Saturday Creativity Quote — on cats and writing

Squirt, supervisor

“If you want to concentrate deeply on some problem, and especially some piece of writing or paper-work, you should acquire a cat. Alone with the cat in the room where you work … the cat will invariably get up on your desk and settle placidly under the desk lamp … The cat will settle down and be serene, with a serenity that passes all understanding. And the tranquility of the cat will gradually come to affect you, sitting there at your desk, so that all the excitable qualities that impede your concentration compose themselves and give your mind back the self-command it has lost. You need not watch the cat all the time. Its presence alone is enough. The effect of a cat on your concentration is remarkable, very mysterious.”

— Muriel Spark, in A Far Cry from Kensington, quoted by my friend Stephanie Rosenbaum Klassen

I don’t know whether Spark was being literal or ironic.
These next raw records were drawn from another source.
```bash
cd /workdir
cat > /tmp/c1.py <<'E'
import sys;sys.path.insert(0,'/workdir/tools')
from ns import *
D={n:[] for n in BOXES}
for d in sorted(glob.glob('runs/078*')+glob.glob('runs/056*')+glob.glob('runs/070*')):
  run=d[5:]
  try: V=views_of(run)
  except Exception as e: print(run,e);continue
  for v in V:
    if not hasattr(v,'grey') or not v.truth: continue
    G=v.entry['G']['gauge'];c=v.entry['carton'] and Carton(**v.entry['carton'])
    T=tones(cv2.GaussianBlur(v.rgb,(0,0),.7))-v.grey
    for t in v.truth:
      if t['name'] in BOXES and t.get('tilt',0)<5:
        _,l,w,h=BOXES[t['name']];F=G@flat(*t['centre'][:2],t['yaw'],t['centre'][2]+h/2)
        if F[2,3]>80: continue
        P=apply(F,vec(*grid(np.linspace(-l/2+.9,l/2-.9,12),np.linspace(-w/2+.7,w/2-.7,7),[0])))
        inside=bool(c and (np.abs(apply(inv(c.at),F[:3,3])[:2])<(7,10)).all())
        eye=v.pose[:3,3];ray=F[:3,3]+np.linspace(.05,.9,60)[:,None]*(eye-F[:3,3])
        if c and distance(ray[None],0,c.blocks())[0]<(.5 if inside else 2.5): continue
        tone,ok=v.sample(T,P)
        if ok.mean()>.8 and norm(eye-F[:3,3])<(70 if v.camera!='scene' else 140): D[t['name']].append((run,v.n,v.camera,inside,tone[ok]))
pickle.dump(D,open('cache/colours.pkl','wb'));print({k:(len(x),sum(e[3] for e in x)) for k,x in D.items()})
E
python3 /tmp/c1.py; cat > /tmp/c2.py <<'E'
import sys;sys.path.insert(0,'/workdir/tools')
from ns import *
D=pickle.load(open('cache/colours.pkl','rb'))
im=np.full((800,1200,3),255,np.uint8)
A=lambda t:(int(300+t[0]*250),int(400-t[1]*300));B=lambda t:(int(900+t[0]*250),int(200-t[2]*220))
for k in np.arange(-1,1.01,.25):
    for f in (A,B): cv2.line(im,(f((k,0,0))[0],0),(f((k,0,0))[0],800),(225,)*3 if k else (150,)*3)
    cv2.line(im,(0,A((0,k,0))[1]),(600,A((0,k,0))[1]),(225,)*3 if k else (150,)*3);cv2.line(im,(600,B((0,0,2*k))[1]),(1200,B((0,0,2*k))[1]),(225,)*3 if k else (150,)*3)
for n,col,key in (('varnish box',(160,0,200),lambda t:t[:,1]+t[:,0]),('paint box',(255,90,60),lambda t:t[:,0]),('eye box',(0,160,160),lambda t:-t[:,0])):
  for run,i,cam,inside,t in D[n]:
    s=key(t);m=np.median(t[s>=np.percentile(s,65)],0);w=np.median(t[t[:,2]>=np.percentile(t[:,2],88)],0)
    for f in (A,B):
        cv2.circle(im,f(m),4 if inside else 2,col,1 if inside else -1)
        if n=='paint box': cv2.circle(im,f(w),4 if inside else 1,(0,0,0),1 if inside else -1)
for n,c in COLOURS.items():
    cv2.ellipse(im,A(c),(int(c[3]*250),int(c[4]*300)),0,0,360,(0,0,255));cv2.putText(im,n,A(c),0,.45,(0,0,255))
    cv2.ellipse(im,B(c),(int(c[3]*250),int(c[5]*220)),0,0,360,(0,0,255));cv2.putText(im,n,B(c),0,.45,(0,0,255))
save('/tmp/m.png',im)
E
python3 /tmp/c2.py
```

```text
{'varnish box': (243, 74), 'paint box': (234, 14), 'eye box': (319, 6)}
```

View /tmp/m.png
My own cat loves my desk chair — he’s about the same color as the leather, creating a hazard for us both — and he’s been known to stomp across my desk and step on the keyboard, even sending an email full of periods once. And I regularly apologize on Zoom calls for the loud cries of the cat protesting being shut out of the room. But mostly, he reads (with his eyes shut) or supervises. Could I do the work without him? Maybe, but I’d rather not try.

5 thoughts on “Saturday Creativity Quote — on cats and writing

  1. Roscoe, my musecat, strolls my desktop and sends folders sliding to the floor. He demands that I stop frequently to pet him, which is amusing and sometimes annoying. I have moved one of his cushy cat beds into the room and what do you think? Yes, he is ignoring it, preferring my papers for his napping spot.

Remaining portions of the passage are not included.